An anonymous reader writes: Following a court win by its client BMG over Cox Communications this week, Rightscorp has issued an unprecedented warning to every ISP in the United States today. Boasting a five-year trove of infringement data against Internet users, Rightscorp warned ISPs that they can either cooperate or face the consequences. "For nearly five years, Rightscorp has warned US internet service providers (ISPs) that they risk incurring huge liabilities if they fail to implement and enforce policies under which they terminate the accounts of their subscribers who repeatedly infringe copyrights," the company said in a statement. "Over that time, many ISPs have taken the position that it was simply impossible for an ISP to be held liable for its subscribers' actions -- even when the ISP had been put on notice of massive infringements and supplied with detailed evidence. There had never been a judicial decision holding an ISP liable."

2 of 225 comments (clear)

  1. Re:Can I sue the government for drug smuggling? by Anonymous Coward · · Score: 1, Informative

    Patents expire in a reasonable time frame.

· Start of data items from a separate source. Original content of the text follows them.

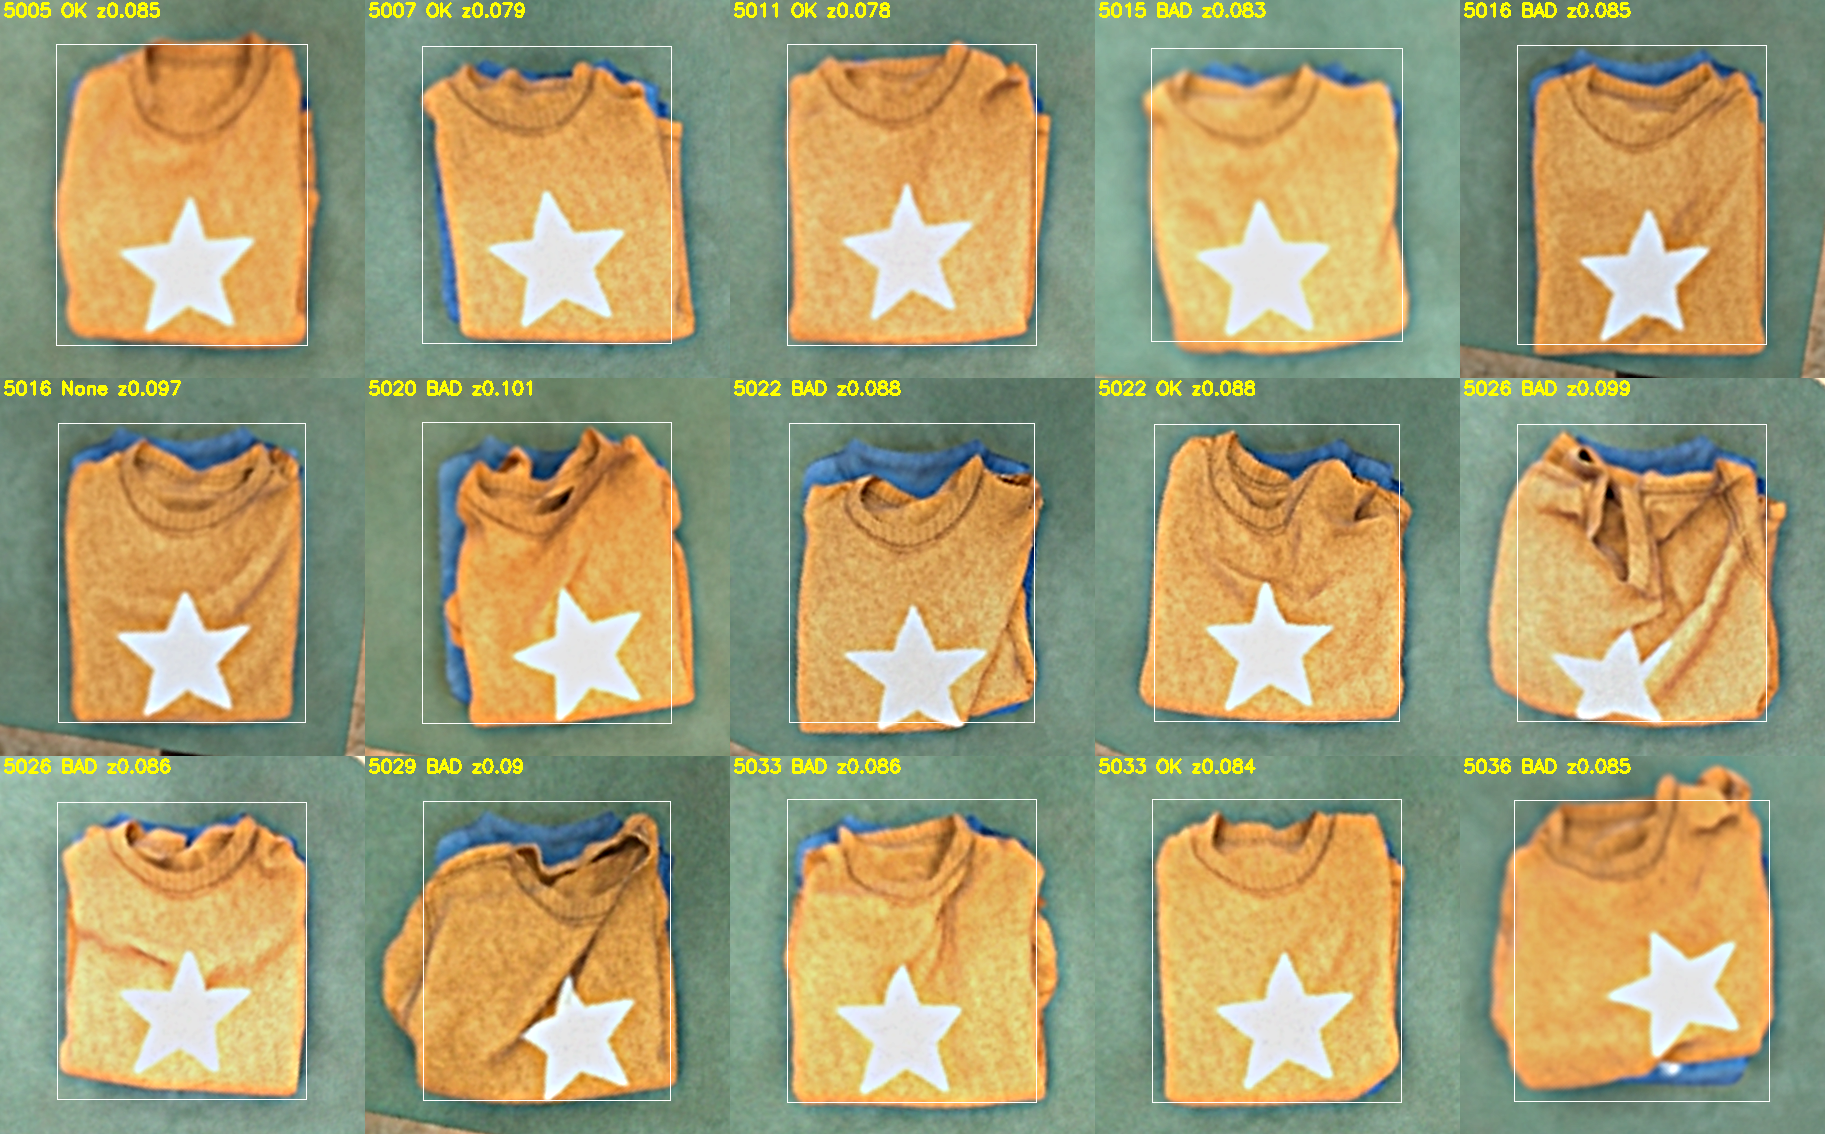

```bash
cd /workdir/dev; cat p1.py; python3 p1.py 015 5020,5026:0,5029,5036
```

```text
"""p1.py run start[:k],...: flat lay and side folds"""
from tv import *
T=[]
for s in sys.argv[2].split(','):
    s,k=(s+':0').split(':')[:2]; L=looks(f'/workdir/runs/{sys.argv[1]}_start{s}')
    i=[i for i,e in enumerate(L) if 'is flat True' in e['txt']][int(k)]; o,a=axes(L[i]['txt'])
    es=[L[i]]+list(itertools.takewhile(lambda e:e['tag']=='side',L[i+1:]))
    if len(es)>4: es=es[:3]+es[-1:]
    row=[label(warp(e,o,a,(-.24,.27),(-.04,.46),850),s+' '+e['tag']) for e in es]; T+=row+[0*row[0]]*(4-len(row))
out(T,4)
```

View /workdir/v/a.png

    Sure, but they are granted without any reasonable level of review. I pushed a button to trigger a cross-walk signal on the way to work, today, and noticed two patent numbers on the button! Apparently, something about that button was so earth-shatteringly innovative that it warranted protection from competition for 20 years! Admittedly, the button was kind of big, and had a nice rounded feel to it. Maybe no one ever made a button like that before for the purpose of triggering a crosswalk signal.

  2. Re:Cox Vs RIAA by I4ko · · Score: 3, Informative

    As another Cox customer I can tell you that their recent transition to carrier NAT is a clusterfuck.

    While my CPE is being assigned an IP address that is outside of RFC 6980 space I can't complete a inbound handshake consistently, as I do receive more than one SYN/ACK on the other end or don't receive any. It works only when I have recently sent a packet with that source port.
    I also receive SYN/ACK packets from hosts I never sent SYN to. And because my router is configured to blacklist unasked inbound connections for an hour the first time, increasing it to 5 hours on repeated packet, or just outright permanently blackhole the source if it sends some nonsense as sending me SYN/ACK without me sending a SYN first, I can't open anything on the popular internet, like facebook, twitter, Netflix, news sites and such any more unless I purge my blacklist first. And it is quite unlikely that someone is trying to SYN attack popular websites and choses to spoof my IP, right at the time when they changed the last 2 upstream routers from me to have interfaces within RFC 6980 address space. My outbound SYNs now also at random times are not answered, but if repeated in a minute or two the handshake completes just fine. Before this change, my blacklist averaged around 15 temporary entries and grew with ~300 permanent entries in 6 months. Since this change, my blacklist has grown to 6000 permanent IPs within 1 week and the temporary entries average 300. I get around 20 packets per second inbound consistently without sending any outbound traffic (blocked and routing removed)

    The only way that makes any sense is if they are either incompetent and have configured their NAT and assign the same non-RFC 6980 IP address they have assigned my CPE to other CPEs of other customers and I can only speculate that they are throwing some sort of anycast in the mix there as well, but the fact is that they are misrouting/misNATting packets - I get someone else's packets every now and then, and I'm sure someone else gets some of mine. Or, that they are doing that on purpose, trying to fool me, thinking that if I see a non-special address I won't get to know that I'm NATted, and they are trying to use the same address as both the local and the global side of the NAT. And as a residential customer I can't even reach a competent technical support who can understand my compliant.

    I wish they weren't trying to hide the fact and putting in a complex setup and have just given me a plain 10. or 192.168. address, so I don't have to deal with this shit. I can live with a regular NAT upstream just fine.